The following order 4 Sudoku puzzle with 64 clues has a unique solution as checked by sudoku-solutions.com
The Sudoku puzzle was obtained using minimal Sudoku puzzle of order 2 with 4 clues, and the self orthogonallity of such its solution to cunstruct an order 4 puzzle:
10003000D00020000005000G00070001006000F000A0005002000B00040006009000B000C000A0000008000C000G000400C000G000F000D00G000F000B000700D000F000G000E0000007000B000F000300A000C000B0009004000G000C00080050007000800060000006000A000E0002002000400030001001000D0009000500

I do not know if any puzzle is known up to now with less clues. I predict that the minimum number of clues for such a puzzle is bounded between 48 and 64.

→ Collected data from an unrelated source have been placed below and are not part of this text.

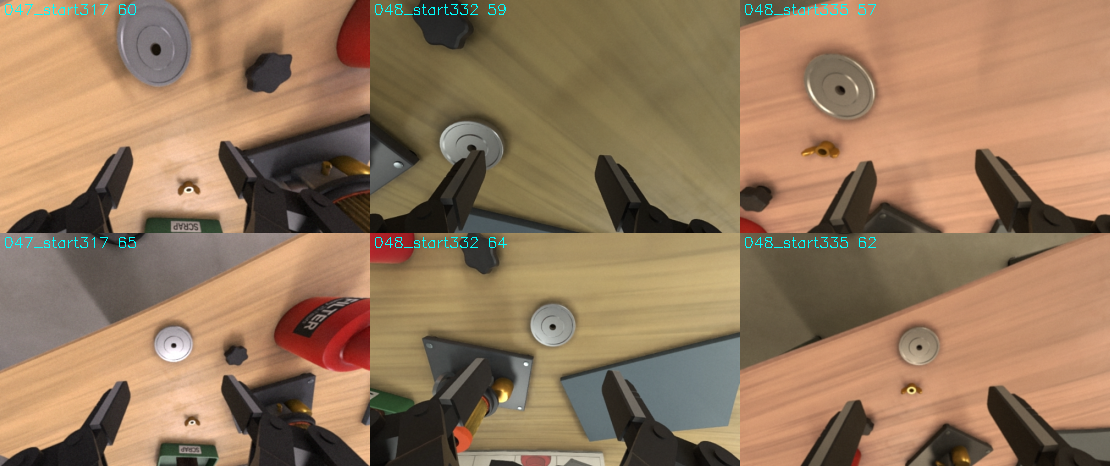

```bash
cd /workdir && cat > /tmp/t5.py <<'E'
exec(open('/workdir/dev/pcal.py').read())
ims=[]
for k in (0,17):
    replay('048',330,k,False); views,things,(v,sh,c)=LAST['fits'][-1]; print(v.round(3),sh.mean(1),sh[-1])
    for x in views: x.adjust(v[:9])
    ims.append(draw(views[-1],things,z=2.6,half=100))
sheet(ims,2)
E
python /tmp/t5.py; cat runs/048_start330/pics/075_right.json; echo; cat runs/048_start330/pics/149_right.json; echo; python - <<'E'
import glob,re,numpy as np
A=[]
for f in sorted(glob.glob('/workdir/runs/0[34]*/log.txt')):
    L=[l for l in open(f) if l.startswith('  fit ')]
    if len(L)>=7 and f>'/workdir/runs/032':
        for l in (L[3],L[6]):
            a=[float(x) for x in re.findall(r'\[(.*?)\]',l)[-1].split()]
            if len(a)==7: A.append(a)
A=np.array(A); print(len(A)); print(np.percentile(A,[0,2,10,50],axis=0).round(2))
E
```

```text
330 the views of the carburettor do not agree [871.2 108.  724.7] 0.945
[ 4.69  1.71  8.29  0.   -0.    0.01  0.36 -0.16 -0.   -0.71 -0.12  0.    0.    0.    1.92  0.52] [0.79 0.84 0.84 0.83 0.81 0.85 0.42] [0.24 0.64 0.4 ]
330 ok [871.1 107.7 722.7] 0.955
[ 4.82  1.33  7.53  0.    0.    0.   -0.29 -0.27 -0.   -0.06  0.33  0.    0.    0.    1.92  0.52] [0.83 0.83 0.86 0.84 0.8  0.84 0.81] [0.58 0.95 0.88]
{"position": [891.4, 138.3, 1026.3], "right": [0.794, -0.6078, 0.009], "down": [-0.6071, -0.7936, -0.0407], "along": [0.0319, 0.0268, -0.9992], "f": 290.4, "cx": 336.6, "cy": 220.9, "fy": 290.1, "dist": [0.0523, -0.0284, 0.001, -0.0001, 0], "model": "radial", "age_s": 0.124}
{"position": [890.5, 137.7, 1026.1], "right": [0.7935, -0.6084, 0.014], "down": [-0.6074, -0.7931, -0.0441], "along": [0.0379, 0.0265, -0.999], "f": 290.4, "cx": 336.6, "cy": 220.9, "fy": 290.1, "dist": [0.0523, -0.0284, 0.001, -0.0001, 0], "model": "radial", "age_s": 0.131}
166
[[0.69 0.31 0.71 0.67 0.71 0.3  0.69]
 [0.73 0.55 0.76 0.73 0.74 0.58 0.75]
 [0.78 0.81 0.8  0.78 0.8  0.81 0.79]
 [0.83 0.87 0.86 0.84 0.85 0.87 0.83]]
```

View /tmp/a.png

The following is even a 45-clue minimal Sudoku puzzle op order 4. It was obtained from the previous contribution by reducing the clues from the top left block, the top row, the left column and the left upper cells from each block. The uniqueness is again checked with the same tool.
00000000000000000000000G00070001000000F000A0005000000B000400060000000000000000000008000C000G000400C000G000F000D00G000F000B00070000000000000000000007000B000F000300A000C000B0009004000G000C00080000000000000000000006000A000E0002002000400030001001000D0009000500

[Afmob]

I've just checked both of your puzzles with JSudoku and they both have multiple solutions.

[JasonLion]

The following is even a 45-clue minimal Sudoku puzzle op order 4. It was obtained from the previous contribution by reducing the clues from the top left block, the top row, the left column and the left upper cells from each block. The uniqueness is again checked with the same tool.
00000000000000000000000G00070001000000F000A0005000000B000400060000000000000000000008000C000G000400C000G000F000D00G000F000B00070000000000000000000007000B000F000300A000C000B0009004000G000C00080000000000000000000006000A000E0002002000400030001001000D0009000500

This puzzle appears to have a very large number of solutions. I stopped my program after 1,000,000 solutions.